Swift wrote over 40 songs for the album, and 11 made it onto the standard edition. Seven songs were co-written by Liz Rose, who became an important collaborator and formed a lasting working relationship with Swift on later albums. According to Rose, they had productive sessions because she respected Swift's vision and did not want to put her in the "Nashville cookie-cutter songwriting mold". Robert Ellis Orrall and Angelo Petraglia co-wrote "A Place in This World", and Brian Maher co-wrote "Mary's Song (Oh My My My)" with Rose. Three tracks—"The Outside", "Should've Said No", and "Our Song"—were written solely by Swift. The deluxe edition features three additional songs—"I'm Only Me When I'm with You", "Invisible", and "A Perfectly Good Heart" (Note: On the 2008 physical copies, the title is published as "Perfectly Good Heart".)—co-written by Orrall, Petraglia, Brett James, and Troy Verges.

After experimenting with different producers, Swift persuaded Big Machine to recruit Nathan Chapman, who had produced demos for other Nashville artists in a converted one-car garage behind the Sony/ATV offices.
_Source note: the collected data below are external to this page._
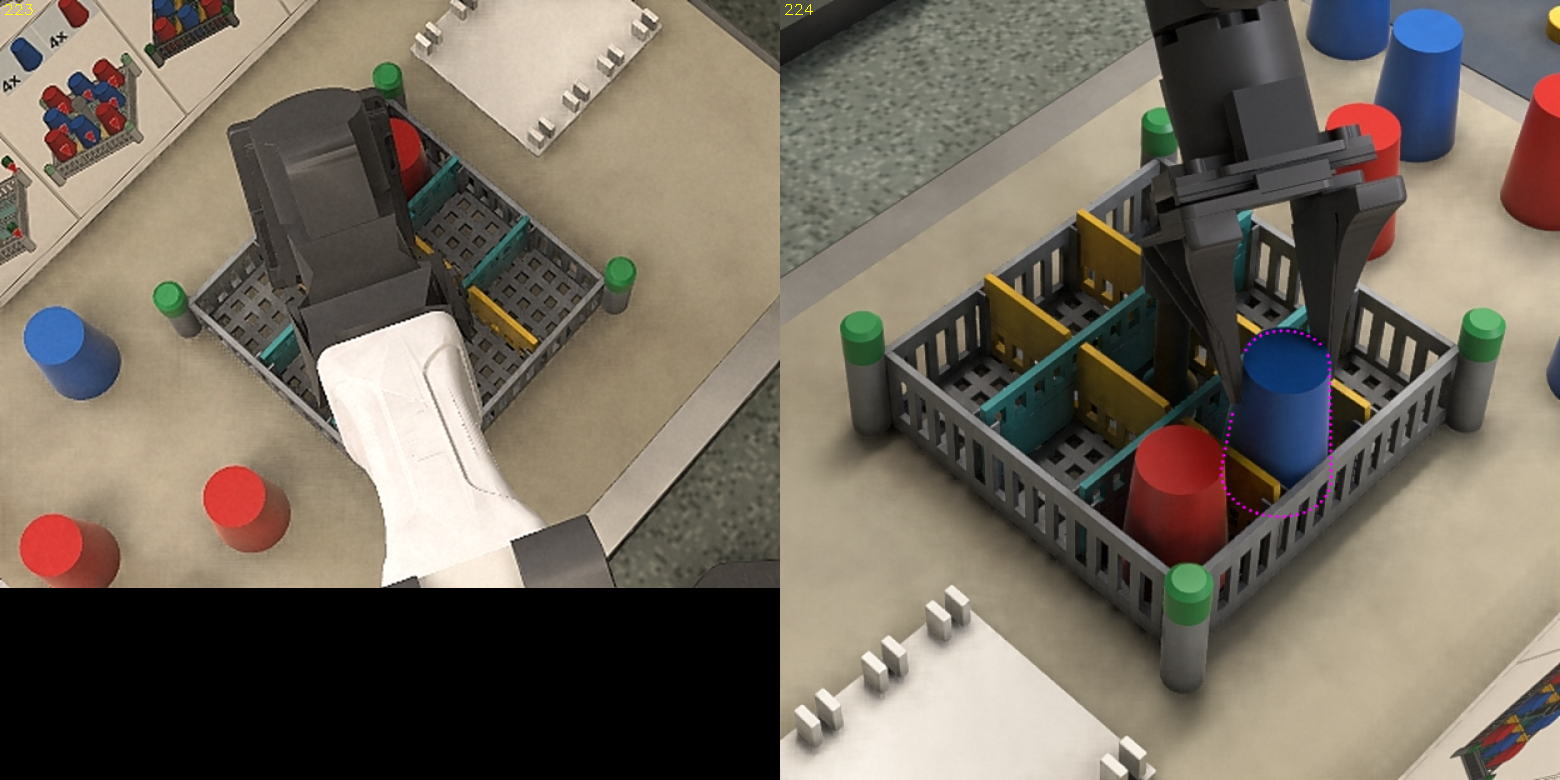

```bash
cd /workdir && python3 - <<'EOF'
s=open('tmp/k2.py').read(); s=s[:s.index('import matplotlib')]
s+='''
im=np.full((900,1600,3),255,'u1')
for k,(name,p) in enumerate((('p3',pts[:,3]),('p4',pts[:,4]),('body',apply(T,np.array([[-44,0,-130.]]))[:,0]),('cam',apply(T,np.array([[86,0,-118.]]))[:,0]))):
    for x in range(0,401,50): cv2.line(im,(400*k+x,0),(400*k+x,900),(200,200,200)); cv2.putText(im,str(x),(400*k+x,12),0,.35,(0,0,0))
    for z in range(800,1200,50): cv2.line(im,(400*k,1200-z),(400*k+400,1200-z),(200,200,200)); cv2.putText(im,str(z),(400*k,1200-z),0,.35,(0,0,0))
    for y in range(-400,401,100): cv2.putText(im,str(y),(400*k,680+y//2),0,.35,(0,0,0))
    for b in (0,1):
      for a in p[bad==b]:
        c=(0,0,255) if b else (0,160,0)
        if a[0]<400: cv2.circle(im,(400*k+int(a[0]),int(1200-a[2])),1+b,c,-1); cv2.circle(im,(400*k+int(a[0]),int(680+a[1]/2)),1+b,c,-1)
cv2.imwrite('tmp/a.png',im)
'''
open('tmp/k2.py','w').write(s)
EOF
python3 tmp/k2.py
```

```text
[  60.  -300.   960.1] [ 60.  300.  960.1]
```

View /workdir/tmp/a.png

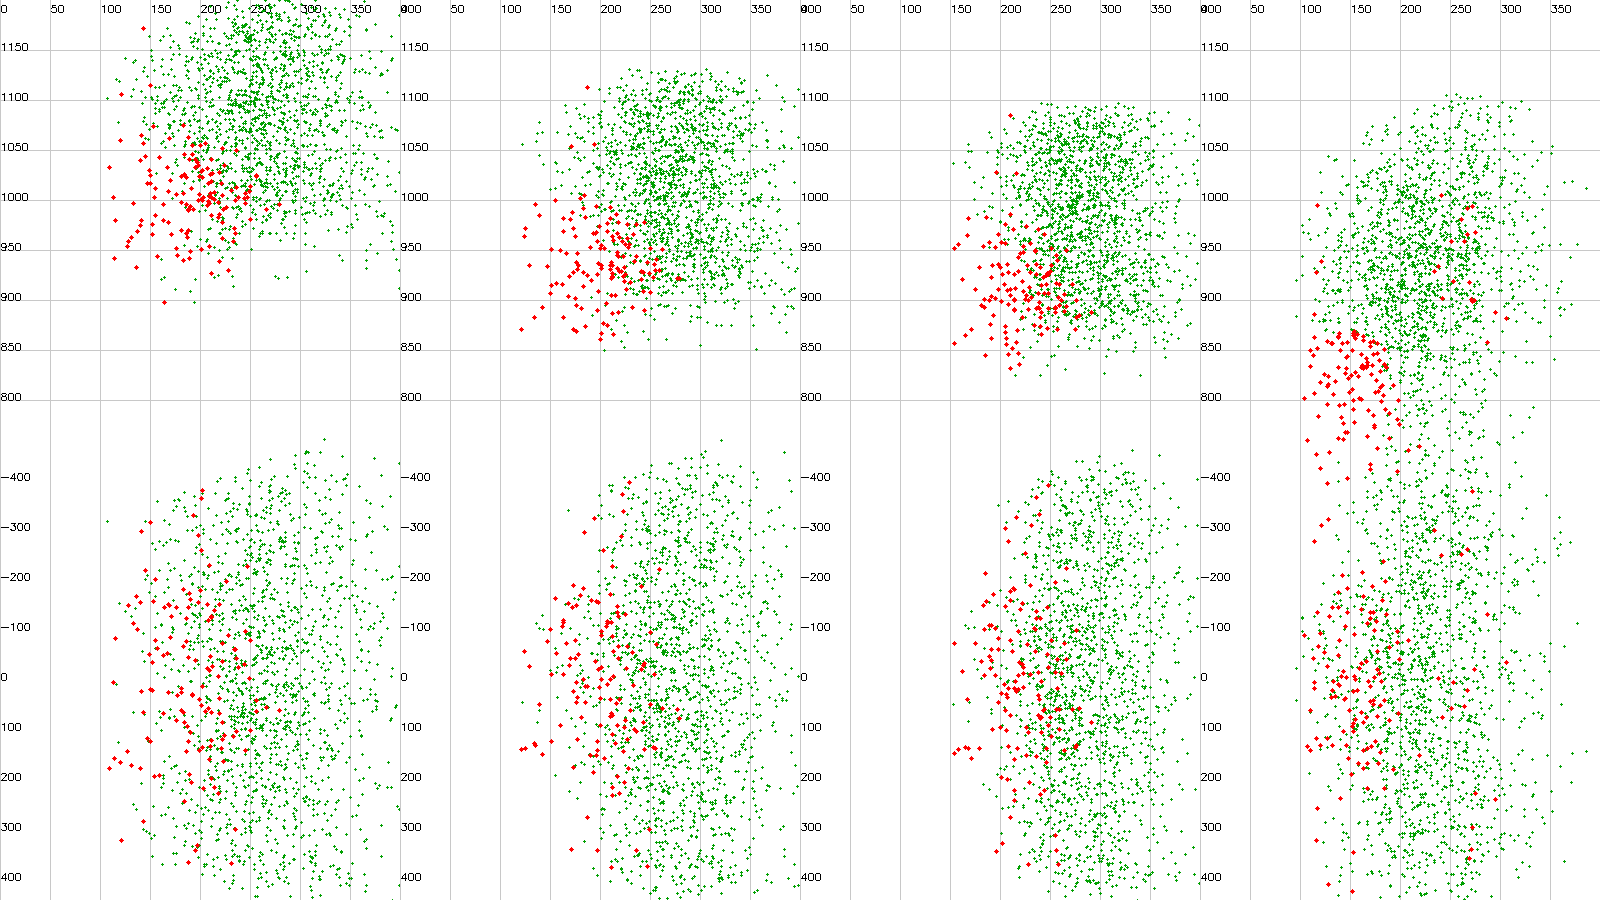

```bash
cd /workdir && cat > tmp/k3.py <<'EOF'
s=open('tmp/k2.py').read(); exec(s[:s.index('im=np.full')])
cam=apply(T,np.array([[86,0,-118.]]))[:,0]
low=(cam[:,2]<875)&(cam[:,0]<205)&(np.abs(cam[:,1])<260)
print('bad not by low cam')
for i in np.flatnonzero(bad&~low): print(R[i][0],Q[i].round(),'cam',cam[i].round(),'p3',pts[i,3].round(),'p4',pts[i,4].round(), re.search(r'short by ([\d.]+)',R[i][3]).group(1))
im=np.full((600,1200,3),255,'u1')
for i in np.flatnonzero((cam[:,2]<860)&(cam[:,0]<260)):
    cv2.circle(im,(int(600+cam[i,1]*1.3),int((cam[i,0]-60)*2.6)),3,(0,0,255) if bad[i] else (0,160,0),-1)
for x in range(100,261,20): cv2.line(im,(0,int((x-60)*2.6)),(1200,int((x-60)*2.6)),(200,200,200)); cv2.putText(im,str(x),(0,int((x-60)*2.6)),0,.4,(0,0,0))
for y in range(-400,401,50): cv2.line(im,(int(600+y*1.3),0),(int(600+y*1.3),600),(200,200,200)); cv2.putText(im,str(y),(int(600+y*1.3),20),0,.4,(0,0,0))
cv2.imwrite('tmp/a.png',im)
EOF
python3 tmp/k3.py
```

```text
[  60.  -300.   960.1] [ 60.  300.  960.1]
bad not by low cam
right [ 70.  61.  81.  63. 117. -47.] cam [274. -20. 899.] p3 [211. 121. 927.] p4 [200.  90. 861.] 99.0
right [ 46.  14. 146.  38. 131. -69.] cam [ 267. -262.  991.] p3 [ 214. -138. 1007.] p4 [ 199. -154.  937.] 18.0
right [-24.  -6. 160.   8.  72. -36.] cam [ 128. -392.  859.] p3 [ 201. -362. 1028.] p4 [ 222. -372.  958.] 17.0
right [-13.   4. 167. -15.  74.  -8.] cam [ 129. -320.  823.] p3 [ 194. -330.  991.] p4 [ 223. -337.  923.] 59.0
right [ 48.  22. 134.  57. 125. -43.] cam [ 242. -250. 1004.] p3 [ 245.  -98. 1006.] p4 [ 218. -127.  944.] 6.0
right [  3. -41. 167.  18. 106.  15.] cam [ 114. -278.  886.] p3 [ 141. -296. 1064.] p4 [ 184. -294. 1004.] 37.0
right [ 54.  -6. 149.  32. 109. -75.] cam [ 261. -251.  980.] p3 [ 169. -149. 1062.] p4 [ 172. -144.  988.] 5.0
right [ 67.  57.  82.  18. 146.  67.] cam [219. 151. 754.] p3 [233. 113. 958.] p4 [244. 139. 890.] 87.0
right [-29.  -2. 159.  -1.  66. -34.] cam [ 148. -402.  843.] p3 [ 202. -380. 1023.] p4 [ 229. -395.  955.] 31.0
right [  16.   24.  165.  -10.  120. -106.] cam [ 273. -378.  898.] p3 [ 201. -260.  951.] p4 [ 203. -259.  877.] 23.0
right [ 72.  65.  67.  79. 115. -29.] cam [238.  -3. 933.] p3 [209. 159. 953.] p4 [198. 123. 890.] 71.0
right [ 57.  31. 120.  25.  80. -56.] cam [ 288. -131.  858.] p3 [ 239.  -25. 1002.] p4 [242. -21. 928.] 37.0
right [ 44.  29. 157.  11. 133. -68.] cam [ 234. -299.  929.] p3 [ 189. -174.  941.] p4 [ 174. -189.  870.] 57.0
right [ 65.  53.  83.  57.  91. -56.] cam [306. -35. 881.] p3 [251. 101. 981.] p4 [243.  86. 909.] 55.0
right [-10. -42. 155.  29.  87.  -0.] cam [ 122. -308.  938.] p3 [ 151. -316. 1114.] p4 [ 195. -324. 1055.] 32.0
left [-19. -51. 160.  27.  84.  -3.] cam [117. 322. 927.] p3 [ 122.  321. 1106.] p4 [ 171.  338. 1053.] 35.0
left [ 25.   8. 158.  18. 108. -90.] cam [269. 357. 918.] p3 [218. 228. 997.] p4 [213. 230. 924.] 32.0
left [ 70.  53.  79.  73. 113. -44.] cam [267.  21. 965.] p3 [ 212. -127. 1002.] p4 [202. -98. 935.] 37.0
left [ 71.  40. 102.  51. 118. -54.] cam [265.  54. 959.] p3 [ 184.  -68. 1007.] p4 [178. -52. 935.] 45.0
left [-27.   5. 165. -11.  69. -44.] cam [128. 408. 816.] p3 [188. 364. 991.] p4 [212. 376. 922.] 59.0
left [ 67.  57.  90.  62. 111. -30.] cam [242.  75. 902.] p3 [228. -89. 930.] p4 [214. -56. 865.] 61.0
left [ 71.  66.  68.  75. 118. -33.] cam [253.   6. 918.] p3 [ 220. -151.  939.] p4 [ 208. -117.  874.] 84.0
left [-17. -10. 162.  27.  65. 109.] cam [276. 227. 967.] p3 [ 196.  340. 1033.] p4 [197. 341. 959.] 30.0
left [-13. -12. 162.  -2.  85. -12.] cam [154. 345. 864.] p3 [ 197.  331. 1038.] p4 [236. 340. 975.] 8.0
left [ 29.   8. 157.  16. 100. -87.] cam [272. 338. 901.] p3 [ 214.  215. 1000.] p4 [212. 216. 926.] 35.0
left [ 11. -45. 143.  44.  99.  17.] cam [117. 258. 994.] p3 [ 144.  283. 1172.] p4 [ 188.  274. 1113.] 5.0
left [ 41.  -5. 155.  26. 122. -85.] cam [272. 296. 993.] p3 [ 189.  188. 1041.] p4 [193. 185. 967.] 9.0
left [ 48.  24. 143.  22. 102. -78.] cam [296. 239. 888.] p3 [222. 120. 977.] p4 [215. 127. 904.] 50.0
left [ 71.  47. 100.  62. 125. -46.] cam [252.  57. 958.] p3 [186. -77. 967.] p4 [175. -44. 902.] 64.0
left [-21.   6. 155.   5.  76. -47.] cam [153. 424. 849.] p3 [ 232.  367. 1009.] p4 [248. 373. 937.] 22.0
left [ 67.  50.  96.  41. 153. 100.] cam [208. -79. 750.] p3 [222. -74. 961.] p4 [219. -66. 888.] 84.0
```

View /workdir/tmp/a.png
Big Machine was skeptical about hiring Chapman because he had never produced a commercially released album, but conceded because Swift felt they had the "right chemistry". Before approaching Chapman, Swift conceptualized how her songs should sound: "I know exactly where I want the hook to be and [...] what instruments I want to use." He has sole production credits on all songs but one, "The Outside", which credits Orrall as the producer and Chapman as an additional producer. Recording took place for four months near the end of 2005 and was completed by the time Swift had finished her freshman year of high school.

== Themes and lyrics ==
Taylor Swift follows the confessional songwriting practice of country music, with lyrics inspired by Swift's observations and reflections that depict her adolescent perceptions of life, focusing on romantic relationships, friendships, and self-identity. She viewed the lyrics as atypical of country music's usual emphasis on rural lifestyles. To capture real-time feelings in songs, she wrote anytime and anywhere, from studio sessions to school breaks. This practice resulted in straightforward lyrics that The Daily Telegraph found to have "an earnest naiveté". Narrated from the perspective of a teenage girl in an American small town, the songs are set within high-school hallways and rural backroads, resulting in a personal and contemplative tone.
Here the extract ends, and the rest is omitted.